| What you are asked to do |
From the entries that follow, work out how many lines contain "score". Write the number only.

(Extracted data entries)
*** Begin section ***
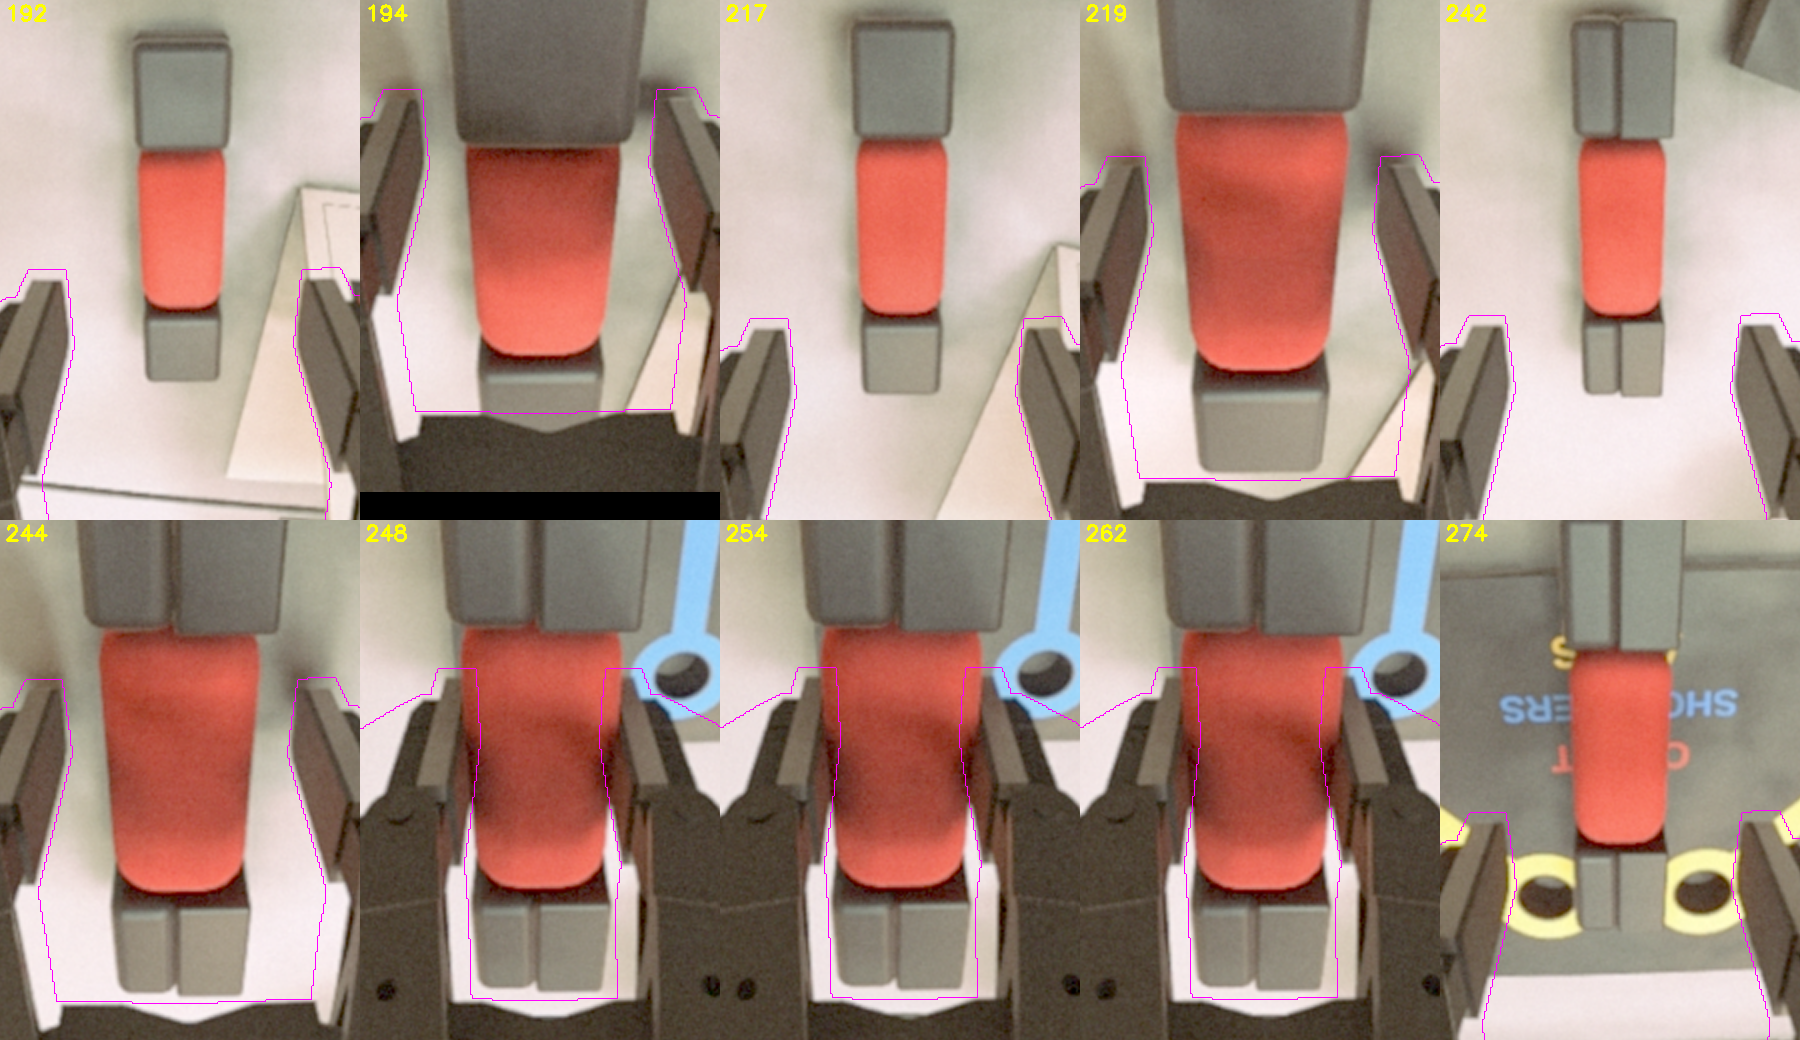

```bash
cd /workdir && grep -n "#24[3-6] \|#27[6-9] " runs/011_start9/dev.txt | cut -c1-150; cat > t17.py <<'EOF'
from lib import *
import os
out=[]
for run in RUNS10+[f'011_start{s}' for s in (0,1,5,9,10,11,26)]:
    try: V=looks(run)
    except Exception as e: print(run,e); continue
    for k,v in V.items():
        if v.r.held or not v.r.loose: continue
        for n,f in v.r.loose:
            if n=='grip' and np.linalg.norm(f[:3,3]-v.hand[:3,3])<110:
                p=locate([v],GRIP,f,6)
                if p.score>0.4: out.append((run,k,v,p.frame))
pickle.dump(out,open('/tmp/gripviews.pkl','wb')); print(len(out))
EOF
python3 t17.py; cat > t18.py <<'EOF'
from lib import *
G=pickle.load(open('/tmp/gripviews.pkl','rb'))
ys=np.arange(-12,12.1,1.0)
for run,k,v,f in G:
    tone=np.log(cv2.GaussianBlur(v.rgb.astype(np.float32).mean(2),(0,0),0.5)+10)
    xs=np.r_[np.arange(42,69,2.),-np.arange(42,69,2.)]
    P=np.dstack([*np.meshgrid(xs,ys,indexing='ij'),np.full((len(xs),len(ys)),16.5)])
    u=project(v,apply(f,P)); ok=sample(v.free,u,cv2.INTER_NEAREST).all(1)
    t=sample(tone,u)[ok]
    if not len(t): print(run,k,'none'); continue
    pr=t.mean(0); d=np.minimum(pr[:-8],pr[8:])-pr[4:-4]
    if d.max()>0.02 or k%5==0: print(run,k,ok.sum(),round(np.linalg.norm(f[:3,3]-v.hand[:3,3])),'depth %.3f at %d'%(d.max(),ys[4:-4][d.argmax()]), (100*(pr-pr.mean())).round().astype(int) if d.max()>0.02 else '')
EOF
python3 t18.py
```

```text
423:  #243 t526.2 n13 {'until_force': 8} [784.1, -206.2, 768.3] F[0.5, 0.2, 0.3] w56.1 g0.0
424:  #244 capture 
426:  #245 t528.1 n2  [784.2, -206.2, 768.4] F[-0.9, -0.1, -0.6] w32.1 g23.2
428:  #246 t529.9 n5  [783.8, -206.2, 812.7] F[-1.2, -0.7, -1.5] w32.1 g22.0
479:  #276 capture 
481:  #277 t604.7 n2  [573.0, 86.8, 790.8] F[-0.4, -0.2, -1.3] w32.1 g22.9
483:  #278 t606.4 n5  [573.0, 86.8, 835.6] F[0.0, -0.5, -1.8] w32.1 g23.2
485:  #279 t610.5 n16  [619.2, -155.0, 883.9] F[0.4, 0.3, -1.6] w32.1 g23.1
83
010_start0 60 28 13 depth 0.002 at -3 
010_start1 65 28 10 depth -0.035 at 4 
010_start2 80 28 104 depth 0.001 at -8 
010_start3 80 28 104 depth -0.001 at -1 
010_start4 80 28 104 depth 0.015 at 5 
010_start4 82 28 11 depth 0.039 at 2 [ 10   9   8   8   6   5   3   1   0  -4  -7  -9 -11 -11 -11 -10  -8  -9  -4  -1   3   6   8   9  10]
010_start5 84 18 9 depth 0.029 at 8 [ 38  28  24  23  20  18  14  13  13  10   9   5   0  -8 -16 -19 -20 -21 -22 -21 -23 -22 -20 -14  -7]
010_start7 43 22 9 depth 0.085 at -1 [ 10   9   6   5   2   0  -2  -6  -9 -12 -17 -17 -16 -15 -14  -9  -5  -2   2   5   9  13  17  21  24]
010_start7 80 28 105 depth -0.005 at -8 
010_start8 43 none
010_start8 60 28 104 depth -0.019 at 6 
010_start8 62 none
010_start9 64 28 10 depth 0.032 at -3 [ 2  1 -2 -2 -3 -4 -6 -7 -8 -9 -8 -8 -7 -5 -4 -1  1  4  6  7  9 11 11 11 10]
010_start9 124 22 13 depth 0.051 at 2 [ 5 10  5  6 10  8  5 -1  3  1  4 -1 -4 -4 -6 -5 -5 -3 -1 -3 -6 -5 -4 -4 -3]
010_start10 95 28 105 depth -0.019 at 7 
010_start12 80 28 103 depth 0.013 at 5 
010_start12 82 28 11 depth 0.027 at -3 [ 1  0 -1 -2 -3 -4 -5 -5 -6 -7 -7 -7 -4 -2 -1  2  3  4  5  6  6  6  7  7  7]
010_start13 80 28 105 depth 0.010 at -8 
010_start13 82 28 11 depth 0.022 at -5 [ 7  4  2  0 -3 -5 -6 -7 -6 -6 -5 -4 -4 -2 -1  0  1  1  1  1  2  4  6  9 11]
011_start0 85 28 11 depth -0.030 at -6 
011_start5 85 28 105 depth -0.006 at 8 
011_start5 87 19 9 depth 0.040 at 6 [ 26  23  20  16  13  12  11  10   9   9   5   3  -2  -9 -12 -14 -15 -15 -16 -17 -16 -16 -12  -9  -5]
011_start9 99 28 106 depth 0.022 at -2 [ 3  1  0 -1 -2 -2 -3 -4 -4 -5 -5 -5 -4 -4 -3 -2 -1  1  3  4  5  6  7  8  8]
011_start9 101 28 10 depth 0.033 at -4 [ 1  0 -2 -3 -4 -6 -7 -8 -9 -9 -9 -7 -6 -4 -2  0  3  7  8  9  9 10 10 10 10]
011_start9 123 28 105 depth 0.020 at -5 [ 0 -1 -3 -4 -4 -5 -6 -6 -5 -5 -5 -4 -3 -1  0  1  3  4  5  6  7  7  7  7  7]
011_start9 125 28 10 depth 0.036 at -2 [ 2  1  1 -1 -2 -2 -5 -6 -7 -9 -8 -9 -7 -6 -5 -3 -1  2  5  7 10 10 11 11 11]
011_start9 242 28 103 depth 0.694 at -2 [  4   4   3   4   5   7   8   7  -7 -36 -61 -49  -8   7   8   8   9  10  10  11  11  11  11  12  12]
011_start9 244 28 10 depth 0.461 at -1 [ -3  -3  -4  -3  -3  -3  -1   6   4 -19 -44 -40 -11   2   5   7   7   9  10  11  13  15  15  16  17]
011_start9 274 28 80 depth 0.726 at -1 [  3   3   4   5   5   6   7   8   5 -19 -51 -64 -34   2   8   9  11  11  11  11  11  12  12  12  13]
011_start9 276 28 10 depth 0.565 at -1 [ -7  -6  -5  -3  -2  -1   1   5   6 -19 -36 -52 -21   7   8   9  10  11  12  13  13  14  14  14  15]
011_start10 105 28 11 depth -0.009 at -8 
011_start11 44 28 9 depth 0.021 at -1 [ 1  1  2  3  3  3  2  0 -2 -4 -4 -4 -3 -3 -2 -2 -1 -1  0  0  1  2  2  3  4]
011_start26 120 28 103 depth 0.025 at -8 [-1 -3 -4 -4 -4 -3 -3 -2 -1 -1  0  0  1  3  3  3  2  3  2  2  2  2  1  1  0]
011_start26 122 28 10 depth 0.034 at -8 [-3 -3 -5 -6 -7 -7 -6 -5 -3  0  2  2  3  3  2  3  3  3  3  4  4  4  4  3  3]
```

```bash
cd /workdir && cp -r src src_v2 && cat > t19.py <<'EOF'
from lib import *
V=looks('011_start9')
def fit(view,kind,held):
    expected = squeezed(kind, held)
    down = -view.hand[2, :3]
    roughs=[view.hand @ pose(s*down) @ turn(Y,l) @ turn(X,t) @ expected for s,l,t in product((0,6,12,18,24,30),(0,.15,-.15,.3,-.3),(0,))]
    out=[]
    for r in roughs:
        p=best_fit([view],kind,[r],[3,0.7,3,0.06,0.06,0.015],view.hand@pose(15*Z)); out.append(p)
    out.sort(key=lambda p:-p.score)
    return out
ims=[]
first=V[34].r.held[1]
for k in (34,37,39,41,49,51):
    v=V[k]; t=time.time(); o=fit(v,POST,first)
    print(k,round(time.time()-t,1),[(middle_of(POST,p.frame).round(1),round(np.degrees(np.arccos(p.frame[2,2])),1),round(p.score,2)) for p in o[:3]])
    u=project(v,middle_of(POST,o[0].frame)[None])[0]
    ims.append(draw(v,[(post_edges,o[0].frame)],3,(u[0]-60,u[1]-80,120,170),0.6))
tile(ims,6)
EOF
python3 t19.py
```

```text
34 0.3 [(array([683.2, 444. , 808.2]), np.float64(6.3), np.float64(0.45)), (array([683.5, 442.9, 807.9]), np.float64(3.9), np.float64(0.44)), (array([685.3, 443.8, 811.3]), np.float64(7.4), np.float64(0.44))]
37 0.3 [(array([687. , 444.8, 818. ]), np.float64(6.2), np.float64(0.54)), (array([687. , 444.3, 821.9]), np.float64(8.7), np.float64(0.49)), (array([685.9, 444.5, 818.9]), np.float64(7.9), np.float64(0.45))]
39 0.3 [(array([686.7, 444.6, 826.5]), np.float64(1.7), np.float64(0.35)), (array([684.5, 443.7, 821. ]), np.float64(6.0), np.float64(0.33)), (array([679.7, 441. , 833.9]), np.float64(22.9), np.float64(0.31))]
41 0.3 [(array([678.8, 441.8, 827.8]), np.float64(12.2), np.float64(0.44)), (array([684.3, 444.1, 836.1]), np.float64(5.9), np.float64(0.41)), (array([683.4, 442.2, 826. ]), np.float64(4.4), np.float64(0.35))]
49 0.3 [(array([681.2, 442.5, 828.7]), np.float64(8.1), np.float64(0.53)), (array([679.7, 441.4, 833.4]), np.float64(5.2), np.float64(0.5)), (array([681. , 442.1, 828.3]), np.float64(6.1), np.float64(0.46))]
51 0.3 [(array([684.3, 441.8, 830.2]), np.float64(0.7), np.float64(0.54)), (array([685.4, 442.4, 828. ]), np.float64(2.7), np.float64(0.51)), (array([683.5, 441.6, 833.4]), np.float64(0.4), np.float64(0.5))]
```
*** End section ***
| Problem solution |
3